The foremost and most important skill is professionalism. Nurses need to communicate with patients and their families professionally. It is equally important to show respect and remain unbiased while treating different patients. Objectivity is an essential aspect of this profession. It makes the patient feel secure, knowing they are dealing with a professional, and enables nurses to perform their jobs well.
Professionalism helps build trust between a practitioner and a patient. Psychiatric evaluations require mental health patients to be more open about their condition, thoughts, and feelings. Nurses need to be able to advocate for them while maintaining organizational values.
Analytical skills are crucial to becoming a successful psychiatric nurse. Mental conditions are often not clear or easy to diagnose. Nurses must combine a patient’s mental health history, past diagnosis, conditions and behaviors, and current condition. They may be able to access all the required data, but only a professional can analyze and administer treatment.
Decision-making and problem-solving are part of the daily tasks of a psychiatric nurse. They need to decide on patient healthcare plans and manage their condition strategically. Chronic patients or complex cases require problem-solving and rational decision-making abilities.
4. Collaborate with Other Professionals
Psychiatric nurses seldom work in isolation. They often have to collaborate with multidisciplinary or interdisciplinary professionals. For example, a nurse in a psychic facility may have to consult a patient’s psychiatrist before proceeding with the analysis.
Similarly, nurses working in ketamine treatment centers collaborate with psychiatrists and physicians to develop a plan for the patient’s treatment.
Collaborating with primary care physicians and health providers is common in most areas for psychiatric nurses. To better understand a patient’s mental condition, they may require data on their physical health and lifestyle choices. Eating disorders, sleep disorders, or personality disorders may be related to environmental or physical factors that a psychiatric nurse must analyze.

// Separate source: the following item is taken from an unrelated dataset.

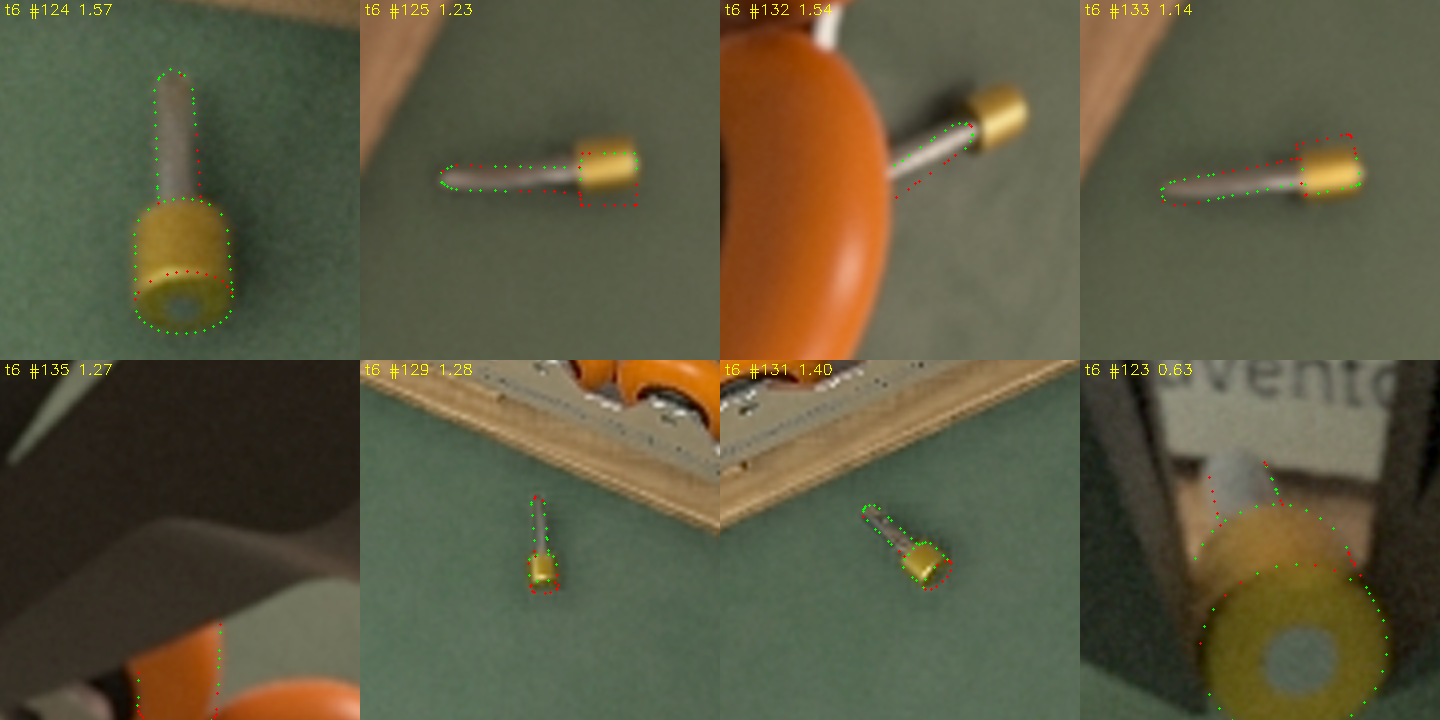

Collaborative skills help psychiatric nurses during research since they may need to work with interdisciplinary professionals daily. They act as a team to work on research projects. Their teams may even change as their research area changes after a project ends.
5. Scope of Practice
The scope of psychiatric nurse practice varies from state to state. You may require a license to practice in the state in which you live. If you change states, you may need to apply for that state’s licensure. You may apply for multi-state licensure after ensuring residency documents of that state. You can learn more about it by visiting the Nursing Licensure by State website.
Washington, D.C., and 22 other States allow nurse practitioners to have full practice authority. Psychiatric nurse practitioners work with physicians in states where their practice is restricted or limited.
The scope of a psychiatric nurse also involves following some steps for patient care. The first step entails a thorough examination and assessment. The second step is diagnosing and educating the patient’s family regarding their health. The next step involves treatment and medications. The last step involves psychotherapy sessions and aftercare.
A psychiatric nurse practitioner’s career includes several aspects. They can pursue different roles within the psychiatric field and work in various settings. The practitioner’s job typically involves examining, diagnosing, and treating mental health disorders.
A psychiatric nurse’s career path begins with becoming a Registered Nurse by completing a Bachelor’s degree and then specializing in the psych field. The more experienced and qualified psychiatric nurses are, the more impact they can make. They can also influence mental health policies and improve the mental healthcare system.